It. Finally. Happened.
Pennsylvania Governor Tom Wolf closed the schools for the rest of the year. Two. More. Months. And the chances of summer camps and summer jobs for teens now seem pretty close to, say, winning the lottery. (Is there still a lottery? Is gambling an essential service?)
I really don’t know how we’re all going to make it through this quaran-teen. Here’s a recent conversation:
Teen #1: Dad, why are you guys going out so much! We’re not supposed to go out! You’re putting us all at risk!
Me: Because we still need to eat. I’m going out to get groceries.
After I return from the grocery store:
Teen #1: Where’s the microwave popcorn?
Teen #2: Don’t they have any of the good toilet paper?
Spouse: No White Cheddar Cheez-Its?
Teen #1: Dad, you got me two bottles of conditioner!
Me: Yes… so I don’t have to go out as often.
Teen #1: But Dad, I only sent you a picture of the conditioner bottle as an example. I also needed shampoo!
Me: I will go back tomorrow.
Teen #1: Dad! No! You’re going to get us all sick! Stop going outside! It's too risky!
We are truly in Bizzarro World now.
Here’s a sample of things I’ve done recently that I have never, ever done:
1) Visited my over-70 parents to drop off: four bottles of Rosé and two boxes of… Raisin Bran. Breakfast of Champions!

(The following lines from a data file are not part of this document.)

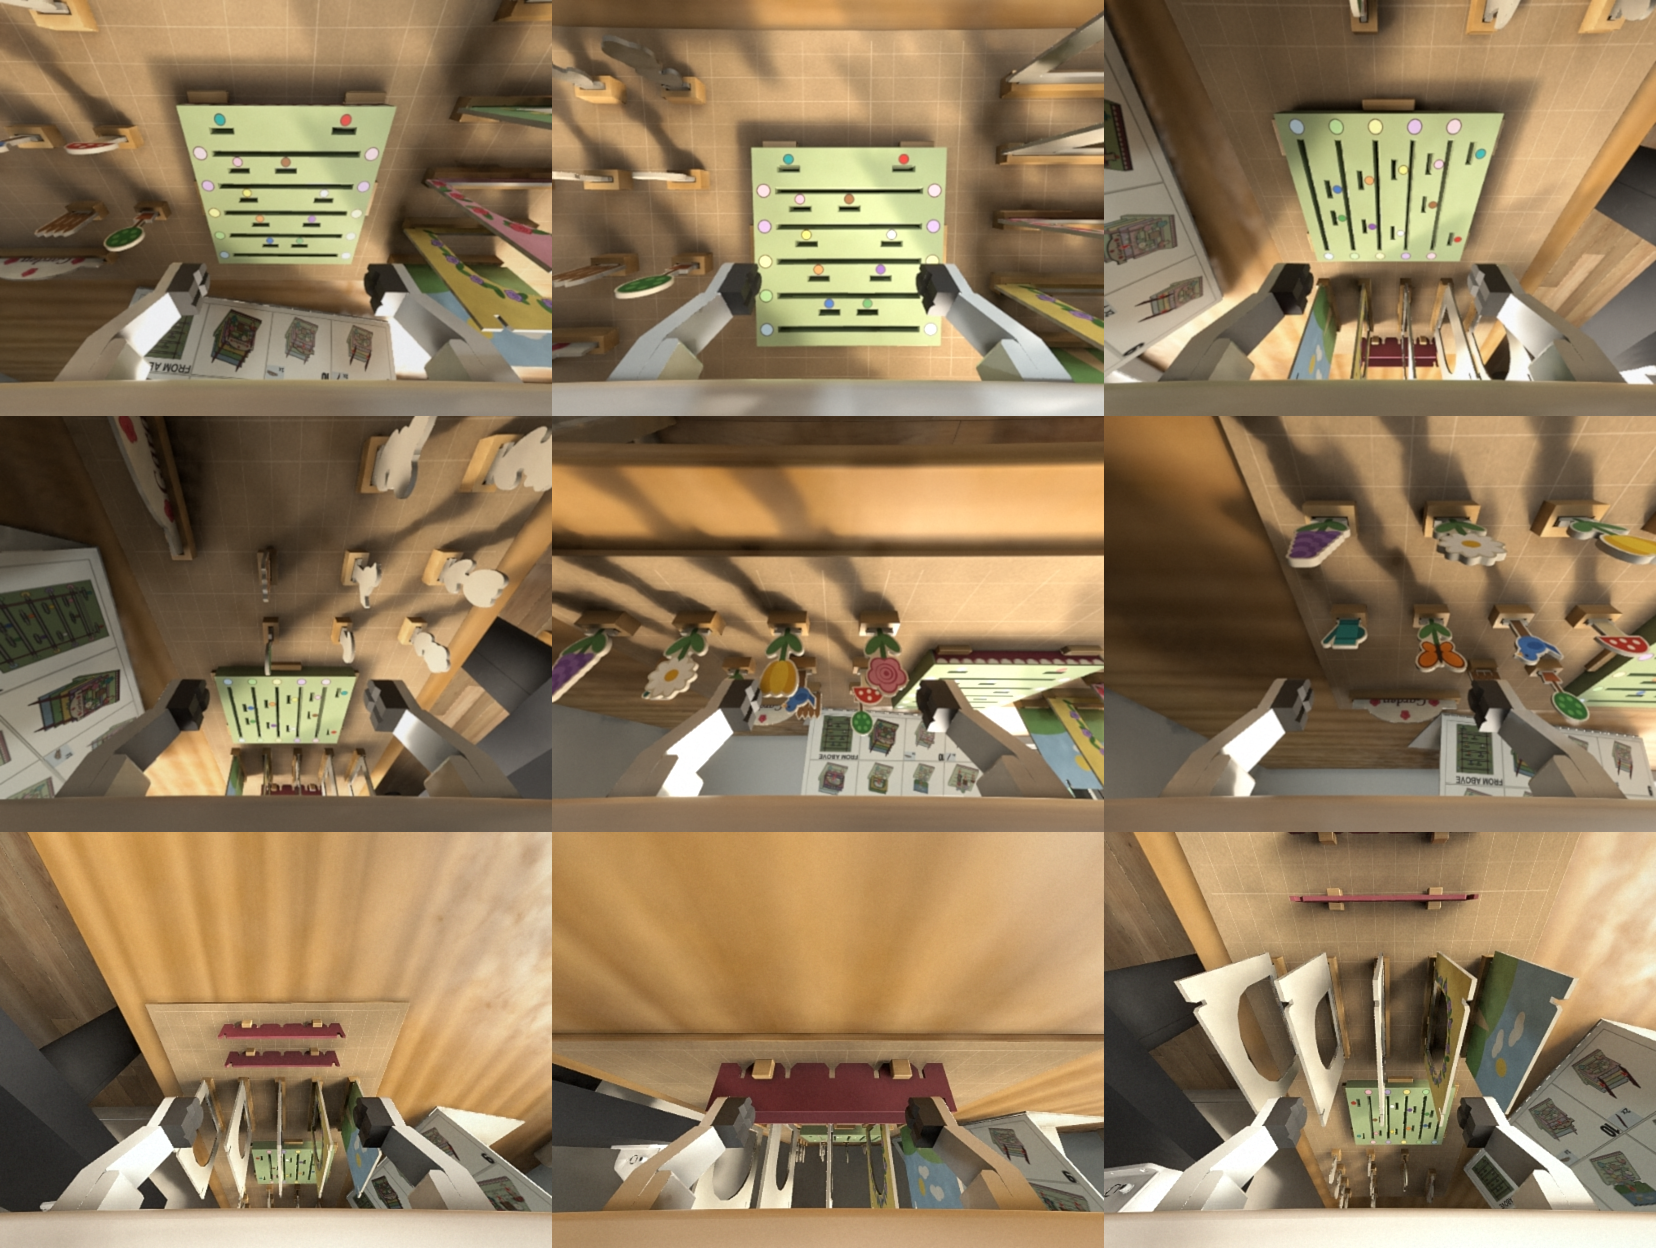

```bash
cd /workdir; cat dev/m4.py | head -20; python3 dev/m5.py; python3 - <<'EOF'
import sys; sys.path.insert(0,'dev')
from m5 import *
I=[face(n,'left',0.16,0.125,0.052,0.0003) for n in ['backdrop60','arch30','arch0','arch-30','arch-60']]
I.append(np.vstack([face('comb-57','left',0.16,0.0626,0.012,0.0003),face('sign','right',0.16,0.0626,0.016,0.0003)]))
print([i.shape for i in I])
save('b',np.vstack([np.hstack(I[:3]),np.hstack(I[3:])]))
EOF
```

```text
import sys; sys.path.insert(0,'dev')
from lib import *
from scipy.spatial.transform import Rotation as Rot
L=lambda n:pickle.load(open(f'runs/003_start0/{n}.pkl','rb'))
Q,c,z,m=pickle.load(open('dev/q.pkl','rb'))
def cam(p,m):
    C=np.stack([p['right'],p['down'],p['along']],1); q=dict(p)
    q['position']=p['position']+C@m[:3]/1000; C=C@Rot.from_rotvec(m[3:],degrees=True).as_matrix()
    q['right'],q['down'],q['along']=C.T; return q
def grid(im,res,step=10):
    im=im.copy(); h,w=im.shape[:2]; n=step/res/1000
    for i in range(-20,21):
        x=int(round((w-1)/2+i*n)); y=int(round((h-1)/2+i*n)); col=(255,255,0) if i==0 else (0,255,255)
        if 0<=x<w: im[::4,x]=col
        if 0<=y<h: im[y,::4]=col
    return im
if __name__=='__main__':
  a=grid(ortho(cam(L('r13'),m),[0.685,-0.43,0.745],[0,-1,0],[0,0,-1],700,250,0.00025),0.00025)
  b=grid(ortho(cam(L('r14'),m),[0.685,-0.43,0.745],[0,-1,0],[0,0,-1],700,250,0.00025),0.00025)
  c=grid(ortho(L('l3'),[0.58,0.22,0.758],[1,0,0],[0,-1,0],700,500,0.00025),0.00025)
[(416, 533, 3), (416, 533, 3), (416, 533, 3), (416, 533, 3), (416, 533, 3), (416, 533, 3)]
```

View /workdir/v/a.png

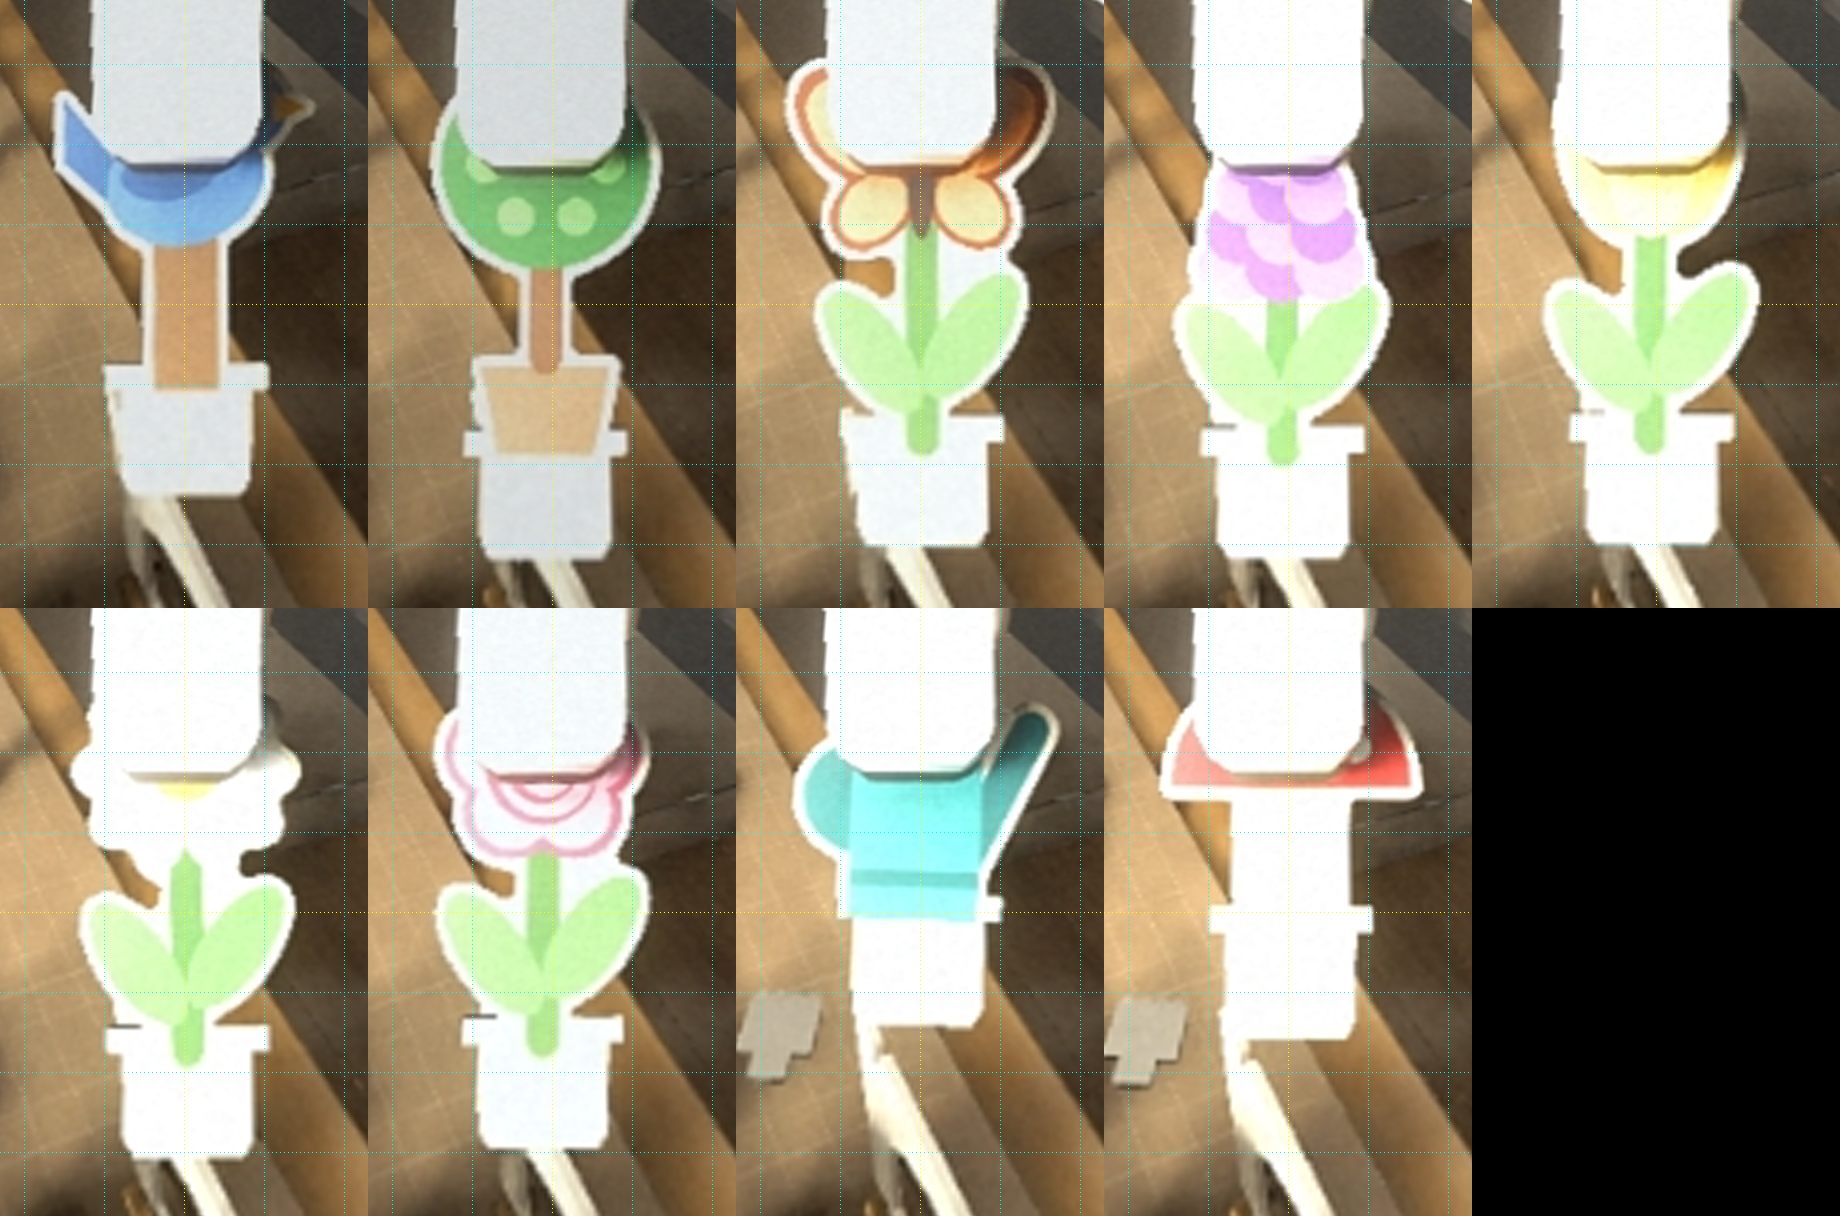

2) Made matzoh “crack.” What is this? you’re wondering. It’s when you coat four sheets of matzoh with two sticks of melted butter and then cover the whole deal with lots of sugar and chocolate chips and chill overnight in the fridge. It’s the only way matzoh is edible, and is very, very hard to stop eating (hence the nickname). Then you spend the next two days straining on the toilet.
3) Ran the “blockade” to Jersey to get liquor. (If you’re PA State Police, please stop reading here.) Pennsylvania has a State Store system, and the governor deemed liquor non-essential. (Yet, somehow, the beer distributors are open. You can figure this one out.) So, risking massive fines ($25/bottle), confiscation of purchases, and possible jail, I put on a wig (even longer than my real hair!) and fake mustache and drove to New Jersey.
The liquor store not only required a mask to enter, but had hand sanitizer stations set up to enter and exit. All employees were masked. Plexiglass in front of the cashiers. If only we could protect our supermarket workers like this! Meanwhile, I had the fingerless driving gloves and the nitrous system in the car all ready to go, expecting some Cannonball Run-esque race back home where I had to outrun five cops, sirens wailing, and make it over the bridge. Turns out, smuggling liquor during a pandemic is surprisingly serene.
Governor Wolf, I’m begging you: Please, please re-open the State Stores so I can pay more for a terrible selection. Please.